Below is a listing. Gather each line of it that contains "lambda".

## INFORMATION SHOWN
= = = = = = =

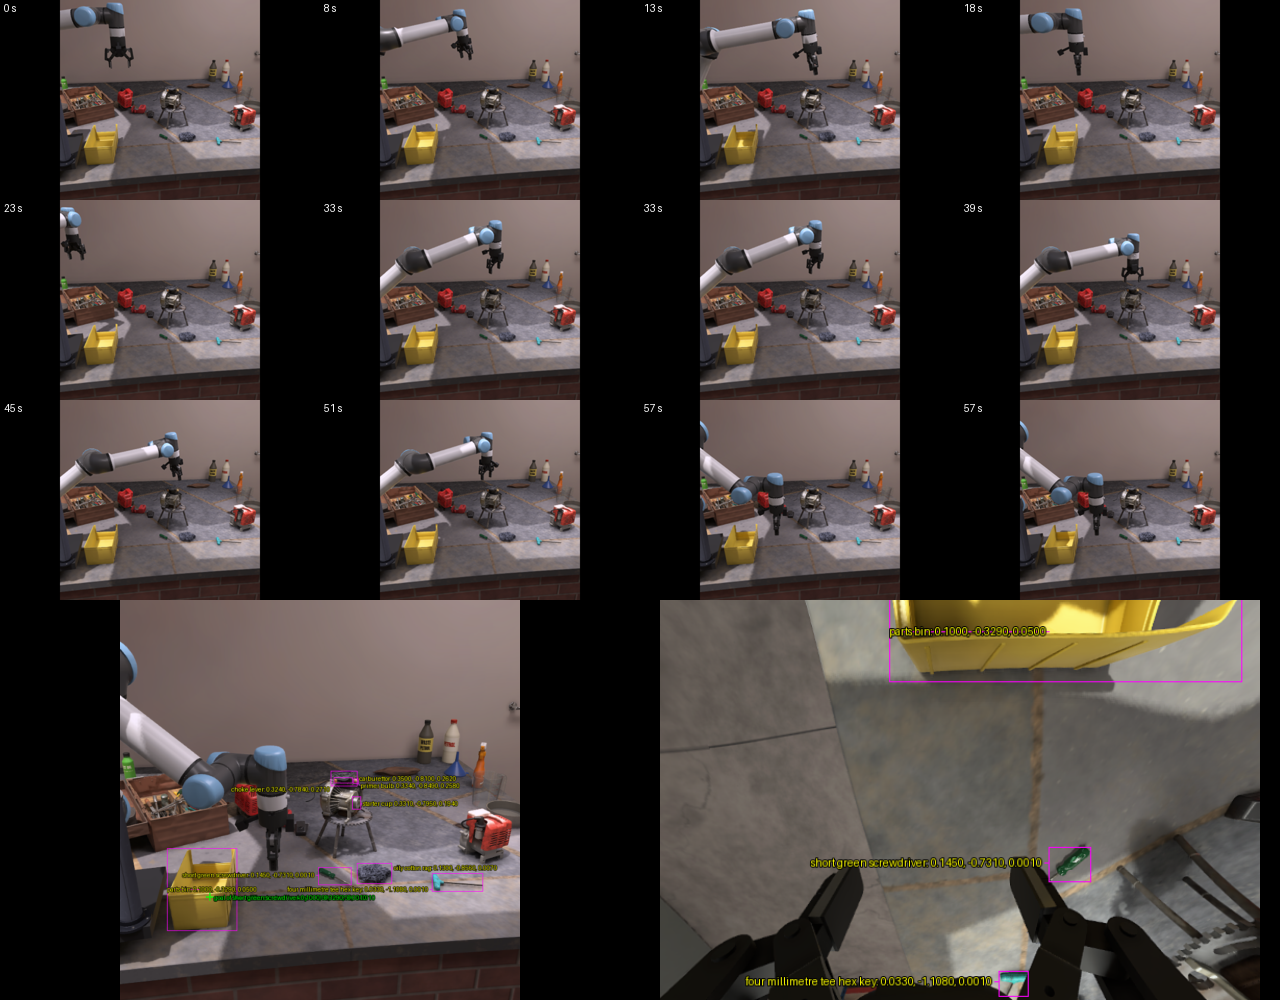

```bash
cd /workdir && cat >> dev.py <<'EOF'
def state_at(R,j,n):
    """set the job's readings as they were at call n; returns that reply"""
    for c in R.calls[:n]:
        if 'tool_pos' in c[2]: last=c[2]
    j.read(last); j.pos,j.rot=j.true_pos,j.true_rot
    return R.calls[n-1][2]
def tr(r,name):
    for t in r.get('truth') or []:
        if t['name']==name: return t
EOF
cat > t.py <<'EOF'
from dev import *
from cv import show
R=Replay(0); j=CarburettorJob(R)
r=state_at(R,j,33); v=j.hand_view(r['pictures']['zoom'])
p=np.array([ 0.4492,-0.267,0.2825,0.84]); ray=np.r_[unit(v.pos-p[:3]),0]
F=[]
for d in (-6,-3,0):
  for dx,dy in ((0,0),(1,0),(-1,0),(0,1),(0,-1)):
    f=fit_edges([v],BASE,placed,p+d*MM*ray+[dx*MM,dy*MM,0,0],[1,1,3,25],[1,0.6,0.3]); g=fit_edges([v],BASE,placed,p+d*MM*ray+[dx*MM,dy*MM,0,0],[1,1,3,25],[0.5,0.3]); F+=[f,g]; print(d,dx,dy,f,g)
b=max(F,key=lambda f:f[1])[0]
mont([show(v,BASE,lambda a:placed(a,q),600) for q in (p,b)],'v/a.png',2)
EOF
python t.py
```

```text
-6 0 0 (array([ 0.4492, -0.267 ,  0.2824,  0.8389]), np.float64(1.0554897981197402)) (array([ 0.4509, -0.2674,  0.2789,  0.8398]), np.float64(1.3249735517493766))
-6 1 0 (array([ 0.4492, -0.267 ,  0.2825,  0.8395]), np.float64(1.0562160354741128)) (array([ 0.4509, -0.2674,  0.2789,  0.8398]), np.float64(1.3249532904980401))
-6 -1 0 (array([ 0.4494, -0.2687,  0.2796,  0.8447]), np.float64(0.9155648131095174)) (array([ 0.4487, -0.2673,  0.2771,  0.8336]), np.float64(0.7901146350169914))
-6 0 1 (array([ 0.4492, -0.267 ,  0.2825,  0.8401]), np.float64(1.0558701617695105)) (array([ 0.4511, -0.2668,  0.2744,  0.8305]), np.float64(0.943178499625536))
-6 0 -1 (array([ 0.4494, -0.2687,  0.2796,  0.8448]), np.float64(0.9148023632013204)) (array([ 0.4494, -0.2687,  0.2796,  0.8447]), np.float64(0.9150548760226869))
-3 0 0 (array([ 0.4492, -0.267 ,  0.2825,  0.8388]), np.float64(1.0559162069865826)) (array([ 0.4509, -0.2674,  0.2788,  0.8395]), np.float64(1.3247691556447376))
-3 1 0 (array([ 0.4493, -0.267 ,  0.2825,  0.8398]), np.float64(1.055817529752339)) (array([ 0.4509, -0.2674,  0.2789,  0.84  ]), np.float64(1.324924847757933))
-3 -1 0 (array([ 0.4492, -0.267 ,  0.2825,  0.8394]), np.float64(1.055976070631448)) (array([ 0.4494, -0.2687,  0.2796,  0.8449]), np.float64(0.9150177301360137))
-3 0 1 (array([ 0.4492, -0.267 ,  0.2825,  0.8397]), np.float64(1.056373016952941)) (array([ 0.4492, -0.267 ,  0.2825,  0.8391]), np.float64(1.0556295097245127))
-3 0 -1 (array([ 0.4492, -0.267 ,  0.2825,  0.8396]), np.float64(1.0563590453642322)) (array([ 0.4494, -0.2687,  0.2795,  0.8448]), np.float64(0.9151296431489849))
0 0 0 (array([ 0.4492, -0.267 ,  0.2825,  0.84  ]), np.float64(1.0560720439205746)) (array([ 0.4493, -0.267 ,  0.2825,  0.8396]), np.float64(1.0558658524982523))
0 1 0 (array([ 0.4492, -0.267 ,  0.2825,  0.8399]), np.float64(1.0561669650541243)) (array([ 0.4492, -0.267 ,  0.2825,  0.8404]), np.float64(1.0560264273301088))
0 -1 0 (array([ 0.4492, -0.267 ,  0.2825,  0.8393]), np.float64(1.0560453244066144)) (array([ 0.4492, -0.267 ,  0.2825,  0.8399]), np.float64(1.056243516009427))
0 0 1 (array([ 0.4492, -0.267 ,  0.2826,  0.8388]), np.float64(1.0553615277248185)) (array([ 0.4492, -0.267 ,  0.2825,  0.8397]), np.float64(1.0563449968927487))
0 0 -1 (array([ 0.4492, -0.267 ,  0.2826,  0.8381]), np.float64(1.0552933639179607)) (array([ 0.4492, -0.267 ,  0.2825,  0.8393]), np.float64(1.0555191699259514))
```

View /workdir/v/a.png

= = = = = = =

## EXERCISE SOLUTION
b=max(F,key=lambda f:f[1])[0]
mont([show(v,BASE,lambda a:placed(a,q),600) for q in (p,b)],'v/a.png',2)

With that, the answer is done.